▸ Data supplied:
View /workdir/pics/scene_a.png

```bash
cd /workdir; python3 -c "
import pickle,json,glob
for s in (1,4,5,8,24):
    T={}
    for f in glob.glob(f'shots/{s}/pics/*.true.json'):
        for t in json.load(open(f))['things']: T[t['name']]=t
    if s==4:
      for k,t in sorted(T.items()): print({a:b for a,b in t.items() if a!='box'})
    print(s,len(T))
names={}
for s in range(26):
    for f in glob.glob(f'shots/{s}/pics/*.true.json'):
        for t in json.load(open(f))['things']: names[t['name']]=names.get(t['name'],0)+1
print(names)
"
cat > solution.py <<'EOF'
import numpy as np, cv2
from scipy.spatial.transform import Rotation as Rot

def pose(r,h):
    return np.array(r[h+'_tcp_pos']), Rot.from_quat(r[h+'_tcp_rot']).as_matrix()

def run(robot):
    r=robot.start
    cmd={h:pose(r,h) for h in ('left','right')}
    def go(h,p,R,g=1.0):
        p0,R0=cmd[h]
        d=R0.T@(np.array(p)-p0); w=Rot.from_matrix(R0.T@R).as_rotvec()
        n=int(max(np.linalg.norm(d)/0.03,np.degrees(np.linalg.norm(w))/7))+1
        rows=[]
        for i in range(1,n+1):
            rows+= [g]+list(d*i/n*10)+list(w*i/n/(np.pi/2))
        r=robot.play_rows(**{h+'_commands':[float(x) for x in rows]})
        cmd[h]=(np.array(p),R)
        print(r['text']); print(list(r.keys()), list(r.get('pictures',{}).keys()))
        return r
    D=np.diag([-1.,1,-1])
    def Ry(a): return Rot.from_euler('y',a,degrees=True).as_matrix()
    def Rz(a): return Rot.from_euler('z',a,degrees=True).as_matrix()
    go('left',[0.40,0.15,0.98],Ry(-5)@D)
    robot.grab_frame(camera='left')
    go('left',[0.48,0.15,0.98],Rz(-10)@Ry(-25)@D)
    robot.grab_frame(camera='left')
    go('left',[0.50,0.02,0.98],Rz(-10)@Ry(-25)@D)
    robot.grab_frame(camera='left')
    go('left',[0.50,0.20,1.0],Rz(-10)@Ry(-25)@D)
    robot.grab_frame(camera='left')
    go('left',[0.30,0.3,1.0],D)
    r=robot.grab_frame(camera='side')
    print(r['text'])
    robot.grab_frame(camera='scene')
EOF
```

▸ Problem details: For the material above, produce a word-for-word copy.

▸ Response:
View /workdir/pics/scene_a.png

```bash
cd /workdir; python3 -c "
import pickle,json,glob
for s in (1,4,5,8,24):
    T={}
    for f in glob.glob(f'shots/{s}/pics/*.true.json'):
        for t in json.load(open(f))['things']: T[t['name']]=t
    if s==4:
      for k,t in sorted(T.items()): print({a:b for a,b in t.items() if a!='box'})
    print(s,len(T))
names={}
for s in range(26):
    for f in glob.glob(f'shots/{s}/pics/*.true.json'):
        for t in json.load(open(f))['things']: names[t['name']]=names.get(t['name'],0)+1
print(names)
"
cat > solution.py <<'EOF'
import numpy as np, cv2
from scipy.spatial.transform import Rotation as Rot

def pose(r,h):
    return np.array(r[h+'_tcp_pos']), Rot.from_quat(r[h+'_tcp_rot']).as_matrix()

def run(robot):
    r=robot.start
    cmd={h:pose(r,h) for h in ('left','right')}
    def go(h,p,R,g=1.0):
        p0,R0=cmd[h]
        d=R0.T@(np.array(p)-p0); w=Rot.from_matrix(R0.T@R).as_rotvec()
        n=int(max(np.linalg.norm(d)/0.03,np.degrees(np.linalg.norm(w))/7))+1
        rows=[]
        for i in range(1,n+1):
            rows+= [g]+list(d*i/n*10)+list(w*i/n/(np.pi/2))
        r=robot.play_rows(**{h+'_commands':[float(x) for x in rows]})
        cmd[h]=(np.array(p),R)
        print(r['text']); print(list(r.keys()), list(r.get('pictures',{}).keys()))
        return r
    D=np.diag([-1.,1,-1])
    def Ry(a): return Rot.from_euler('y',a,degrees=True).as_matrix()
    def Rz(a): return Rot.from_euler('z',a,degrees=True).as_matrix()
    go('left',[0.40,0.15,0.98],Ry(-5)@D)
    robot.grab_frame(camera='left')
    go('left',[0.48,0.15,0.98],Rz(-10)@Ry(-25)@D)
    robot.grab_frame(camera='left')
    go('left',[0.50,0.02,0.98],Rz(-10)@Ry(-25)@D)
    robot.grab_frame(camera='left')
    go('left',[0.50,0.20,1.0],Rz(-10)@Ry(-25)@D)
    robot.grab_frame(camera='left')
    go('left',[0.30,0.3,1.0],D)
    r=robot.grab_frame(camera='side')
    print(r['text'])
    robot.grab_frame(camera='scene')
EOF
```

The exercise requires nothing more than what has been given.